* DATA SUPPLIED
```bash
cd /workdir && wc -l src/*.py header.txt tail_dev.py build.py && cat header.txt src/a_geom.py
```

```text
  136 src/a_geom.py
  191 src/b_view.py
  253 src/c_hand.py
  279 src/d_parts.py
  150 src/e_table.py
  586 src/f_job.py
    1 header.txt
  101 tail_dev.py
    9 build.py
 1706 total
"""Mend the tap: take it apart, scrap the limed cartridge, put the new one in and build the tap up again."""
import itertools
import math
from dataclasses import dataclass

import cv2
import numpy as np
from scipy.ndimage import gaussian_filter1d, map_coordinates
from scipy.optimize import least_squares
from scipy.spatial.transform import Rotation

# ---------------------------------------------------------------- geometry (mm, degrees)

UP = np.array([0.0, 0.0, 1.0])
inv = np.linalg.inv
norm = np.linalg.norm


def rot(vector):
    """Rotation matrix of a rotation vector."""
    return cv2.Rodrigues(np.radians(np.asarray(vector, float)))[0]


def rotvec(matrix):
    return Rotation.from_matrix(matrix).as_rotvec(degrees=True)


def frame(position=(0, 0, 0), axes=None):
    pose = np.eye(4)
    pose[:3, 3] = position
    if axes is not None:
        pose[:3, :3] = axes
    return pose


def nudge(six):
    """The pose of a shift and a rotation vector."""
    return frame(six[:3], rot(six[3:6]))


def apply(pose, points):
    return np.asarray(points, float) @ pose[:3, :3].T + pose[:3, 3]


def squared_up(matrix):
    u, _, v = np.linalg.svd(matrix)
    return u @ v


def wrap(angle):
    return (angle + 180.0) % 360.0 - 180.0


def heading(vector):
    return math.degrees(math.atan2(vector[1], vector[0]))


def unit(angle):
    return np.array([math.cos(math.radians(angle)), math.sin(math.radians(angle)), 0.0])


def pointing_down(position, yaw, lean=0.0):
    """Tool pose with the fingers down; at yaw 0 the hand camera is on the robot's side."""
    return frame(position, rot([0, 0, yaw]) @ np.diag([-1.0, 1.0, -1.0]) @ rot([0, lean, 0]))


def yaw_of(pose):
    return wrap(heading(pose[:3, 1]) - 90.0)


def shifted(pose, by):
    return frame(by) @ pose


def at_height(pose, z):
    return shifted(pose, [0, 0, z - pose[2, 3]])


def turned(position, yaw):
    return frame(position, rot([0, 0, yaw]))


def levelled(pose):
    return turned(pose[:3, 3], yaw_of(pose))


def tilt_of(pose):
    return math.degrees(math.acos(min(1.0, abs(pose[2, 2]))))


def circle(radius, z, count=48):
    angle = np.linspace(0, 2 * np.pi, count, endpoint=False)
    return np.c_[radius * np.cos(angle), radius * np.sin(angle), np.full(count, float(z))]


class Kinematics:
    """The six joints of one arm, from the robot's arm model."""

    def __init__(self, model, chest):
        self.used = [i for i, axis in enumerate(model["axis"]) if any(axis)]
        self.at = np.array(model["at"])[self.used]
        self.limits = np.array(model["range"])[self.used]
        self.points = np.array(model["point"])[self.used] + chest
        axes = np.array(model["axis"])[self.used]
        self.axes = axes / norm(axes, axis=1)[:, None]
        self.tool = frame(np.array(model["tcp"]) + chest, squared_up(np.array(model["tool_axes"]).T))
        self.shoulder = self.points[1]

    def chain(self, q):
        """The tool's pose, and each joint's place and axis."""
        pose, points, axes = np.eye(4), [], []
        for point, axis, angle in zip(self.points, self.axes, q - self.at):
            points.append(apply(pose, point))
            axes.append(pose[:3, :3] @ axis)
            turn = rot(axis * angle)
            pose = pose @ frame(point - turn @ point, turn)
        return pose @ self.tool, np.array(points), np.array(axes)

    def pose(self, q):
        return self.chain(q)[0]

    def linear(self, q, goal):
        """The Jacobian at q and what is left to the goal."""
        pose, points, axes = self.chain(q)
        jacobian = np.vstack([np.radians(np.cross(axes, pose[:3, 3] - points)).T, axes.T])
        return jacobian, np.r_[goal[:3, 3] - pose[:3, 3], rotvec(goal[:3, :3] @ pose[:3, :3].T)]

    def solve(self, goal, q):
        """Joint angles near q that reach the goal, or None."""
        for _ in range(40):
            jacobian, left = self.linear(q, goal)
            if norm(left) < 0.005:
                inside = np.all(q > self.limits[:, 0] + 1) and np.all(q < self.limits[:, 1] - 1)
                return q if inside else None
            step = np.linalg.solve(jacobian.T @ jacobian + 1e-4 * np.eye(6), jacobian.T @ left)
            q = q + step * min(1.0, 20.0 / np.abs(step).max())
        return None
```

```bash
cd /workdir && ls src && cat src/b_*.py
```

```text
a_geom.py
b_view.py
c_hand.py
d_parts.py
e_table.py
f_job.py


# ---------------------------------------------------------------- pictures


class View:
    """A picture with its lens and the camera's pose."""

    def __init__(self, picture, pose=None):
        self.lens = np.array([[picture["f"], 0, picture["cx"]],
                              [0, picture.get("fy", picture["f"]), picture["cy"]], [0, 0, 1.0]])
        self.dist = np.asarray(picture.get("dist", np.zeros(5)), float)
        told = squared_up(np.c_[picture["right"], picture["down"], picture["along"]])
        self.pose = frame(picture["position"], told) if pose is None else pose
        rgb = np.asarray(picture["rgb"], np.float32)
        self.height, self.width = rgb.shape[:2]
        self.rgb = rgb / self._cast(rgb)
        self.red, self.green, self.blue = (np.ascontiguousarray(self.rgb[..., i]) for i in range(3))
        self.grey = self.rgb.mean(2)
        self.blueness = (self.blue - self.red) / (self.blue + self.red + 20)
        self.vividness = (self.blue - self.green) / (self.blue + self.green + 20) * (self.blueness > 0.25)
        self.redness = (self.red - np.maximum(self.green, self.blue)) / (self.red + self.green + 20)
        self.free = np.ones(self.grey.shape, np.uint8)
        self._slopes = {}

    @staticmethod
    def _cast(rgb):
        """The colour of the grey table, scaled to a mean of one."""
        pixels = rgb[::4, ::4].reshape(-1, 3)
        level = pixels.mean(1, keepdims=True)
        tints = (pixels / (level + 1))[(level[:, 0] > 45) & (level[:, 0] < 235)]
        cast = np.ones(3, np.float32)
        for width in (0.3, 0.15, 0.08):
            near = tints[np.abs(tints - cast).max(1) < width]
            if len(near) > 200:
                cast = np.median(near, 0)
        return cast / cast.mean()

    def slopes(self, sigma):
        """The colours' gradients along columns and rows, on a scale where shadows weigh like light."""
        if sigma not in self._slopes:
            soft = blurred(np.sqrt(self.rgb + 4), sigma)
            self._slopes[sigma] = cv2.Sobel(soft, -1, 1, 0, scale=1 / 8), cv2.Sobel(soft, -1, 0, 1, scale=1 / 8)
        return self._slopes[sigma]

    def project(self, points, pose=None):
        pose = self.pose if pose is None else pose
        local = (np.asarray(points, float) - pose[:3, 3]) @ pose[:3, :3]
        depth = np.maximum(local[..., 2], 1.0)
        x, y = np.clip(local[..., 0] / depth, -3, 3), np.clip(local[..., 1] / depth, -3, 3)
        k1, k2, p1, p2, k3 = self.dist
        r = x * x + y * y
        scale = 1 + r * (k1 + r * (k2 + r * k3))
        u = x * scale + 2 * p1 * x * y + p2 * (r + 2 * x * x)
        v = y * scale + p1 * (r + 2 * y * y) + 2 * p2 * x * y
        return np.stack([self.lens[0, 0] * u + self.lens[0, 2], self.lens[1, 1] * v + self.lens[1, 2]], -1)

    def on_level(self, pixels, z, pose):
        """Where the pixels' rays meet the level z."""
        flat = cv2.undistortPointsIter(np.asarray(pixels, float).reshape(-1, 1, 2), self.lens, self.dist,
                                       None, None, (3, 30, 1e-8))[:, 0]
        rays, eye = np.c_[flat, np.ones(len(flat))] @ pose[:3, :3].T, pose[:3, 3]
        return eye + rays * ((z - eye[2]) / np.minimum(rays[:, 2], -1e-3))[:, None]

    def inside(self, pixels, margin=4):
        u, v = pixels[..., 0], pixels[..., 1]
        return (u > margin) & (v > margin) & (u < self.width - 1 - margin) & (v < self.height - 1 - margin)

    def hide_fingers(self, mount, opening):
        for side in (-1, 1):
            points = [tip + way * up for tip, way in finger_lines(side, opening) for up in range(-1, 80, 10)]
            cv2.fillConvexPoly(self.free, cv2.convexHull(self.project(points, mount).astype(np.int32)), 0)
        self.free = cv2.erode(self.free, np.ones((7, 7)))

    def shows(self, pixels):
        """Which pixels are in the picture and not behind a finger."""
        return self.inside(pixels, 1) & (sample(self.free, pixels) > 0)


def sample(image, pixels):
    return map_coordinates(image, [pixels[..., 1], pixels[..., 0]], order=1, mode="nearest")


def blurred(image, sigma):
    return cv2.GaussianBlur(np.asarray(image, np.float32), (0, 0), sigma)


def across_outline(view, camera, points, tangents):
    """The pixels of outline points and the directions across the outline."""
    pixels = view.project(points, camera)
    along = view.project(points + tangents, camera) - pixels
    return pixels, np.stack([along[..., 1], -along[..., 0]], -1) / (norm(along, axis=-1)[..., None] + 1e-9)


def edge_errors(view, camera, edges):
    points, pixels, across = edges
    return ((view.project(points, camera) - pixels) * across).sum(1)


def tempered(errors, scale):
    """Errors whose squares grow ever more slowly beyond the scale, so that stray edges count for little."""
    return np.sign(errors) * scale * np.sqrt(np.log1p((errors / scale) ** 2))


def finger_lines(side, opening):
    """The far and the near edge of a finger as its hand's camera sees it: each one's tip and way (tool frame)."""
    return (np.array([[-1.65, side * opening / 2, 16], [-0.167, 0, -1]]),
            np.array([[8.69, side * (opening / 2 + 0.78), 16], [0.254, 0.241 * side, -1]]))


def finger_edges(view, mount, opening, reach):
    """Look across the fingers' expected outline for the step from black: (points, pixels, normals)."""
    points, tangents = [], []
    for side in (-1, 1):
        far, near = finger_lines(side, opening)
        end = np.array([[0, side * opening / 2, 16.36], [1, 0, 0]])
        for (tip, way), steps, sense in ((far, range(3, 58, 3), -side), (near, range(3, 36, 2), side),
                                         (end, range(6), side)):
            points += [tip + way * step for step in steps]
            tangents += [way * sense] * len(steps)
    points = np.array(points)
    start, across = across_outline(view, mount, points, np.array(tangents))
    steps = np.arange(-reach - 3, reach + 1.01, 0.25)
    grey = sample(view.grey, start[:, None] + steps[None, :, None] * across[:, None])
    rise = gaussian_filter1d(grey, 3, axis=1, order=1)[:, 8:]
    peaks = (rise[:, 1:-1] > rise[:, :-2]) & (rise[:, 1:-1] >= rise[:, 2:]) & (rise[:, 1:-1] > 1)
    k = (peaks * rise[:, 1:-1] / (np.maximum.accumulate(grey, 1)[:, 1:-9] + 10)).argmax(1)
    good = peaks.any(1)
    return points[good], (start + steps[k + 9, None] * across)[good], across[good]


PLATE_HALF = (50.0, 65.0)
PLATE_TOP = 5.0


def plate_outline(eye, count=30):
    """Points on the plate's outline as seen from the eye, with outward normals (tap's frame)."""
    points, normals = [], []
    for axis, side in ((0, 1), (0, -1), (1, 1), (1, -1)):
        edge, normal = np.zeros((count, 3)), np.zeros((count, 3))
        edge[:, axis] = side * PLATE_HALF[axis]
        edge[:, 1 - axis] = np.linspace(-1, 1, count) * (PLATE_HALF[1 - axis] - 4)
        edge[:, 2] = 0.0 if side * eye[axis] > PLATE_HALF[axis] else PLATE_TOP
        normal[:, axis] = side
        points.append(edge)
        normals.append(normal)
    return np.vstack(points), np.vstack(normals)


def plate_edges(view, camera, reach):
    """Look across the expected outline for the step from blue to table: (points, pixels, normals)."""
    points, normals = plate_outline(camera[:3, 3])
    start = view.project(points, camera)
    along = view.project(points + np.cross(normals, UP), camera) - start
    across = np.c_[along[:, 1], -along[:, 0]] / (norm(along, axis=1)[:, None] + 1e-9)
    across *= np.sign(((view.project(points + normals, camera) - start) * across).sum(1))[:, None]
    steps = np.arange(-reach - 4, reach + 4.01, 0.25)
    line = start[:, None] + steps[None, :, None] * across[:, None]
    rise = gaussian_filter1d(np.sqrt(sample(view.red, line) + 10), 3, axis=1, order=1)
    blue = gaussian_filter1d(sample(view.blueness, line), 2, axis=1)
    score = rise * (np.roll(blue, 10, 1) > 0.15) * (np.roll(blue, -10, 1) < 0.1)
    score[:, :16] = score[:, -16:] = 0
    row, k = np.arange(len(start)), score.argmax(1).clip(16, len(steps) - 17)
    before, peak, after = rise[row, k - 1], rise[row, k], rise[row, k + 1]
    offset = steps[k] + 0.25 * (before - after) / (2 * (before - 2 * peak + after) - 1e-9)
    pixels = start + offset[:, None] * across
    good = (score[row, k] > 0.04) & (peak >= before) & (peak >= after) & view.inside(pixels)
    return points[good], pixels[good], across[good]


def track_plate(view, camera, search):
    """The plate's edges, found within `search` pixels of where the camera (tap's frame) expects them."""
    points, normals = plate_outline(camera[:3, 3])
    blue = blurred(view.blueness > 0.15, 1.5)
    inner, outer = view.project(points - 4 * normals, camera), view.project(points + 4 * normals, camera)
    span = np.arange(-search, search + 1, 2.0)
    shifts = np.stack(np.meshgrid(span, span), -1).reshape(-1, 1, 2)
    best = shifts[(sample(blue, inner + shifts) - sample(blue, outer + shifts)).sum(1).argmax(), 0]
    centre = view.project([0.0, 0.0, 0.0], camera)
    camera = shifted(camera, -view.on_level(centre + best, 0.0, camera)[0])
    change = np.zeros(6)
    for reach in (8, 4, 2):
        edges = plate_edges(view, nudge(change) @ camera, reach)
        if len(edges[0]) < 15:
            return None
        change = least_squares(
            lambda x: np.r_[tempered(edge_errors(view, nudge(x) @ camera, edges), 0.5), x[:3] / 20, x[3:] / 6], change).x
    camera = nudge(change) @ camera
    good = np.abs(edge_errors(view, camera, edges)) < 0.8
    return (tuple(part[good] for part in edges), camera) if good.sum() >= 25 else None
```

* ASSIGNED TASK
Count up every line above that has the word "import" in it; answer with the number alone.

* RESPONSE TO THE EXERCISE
8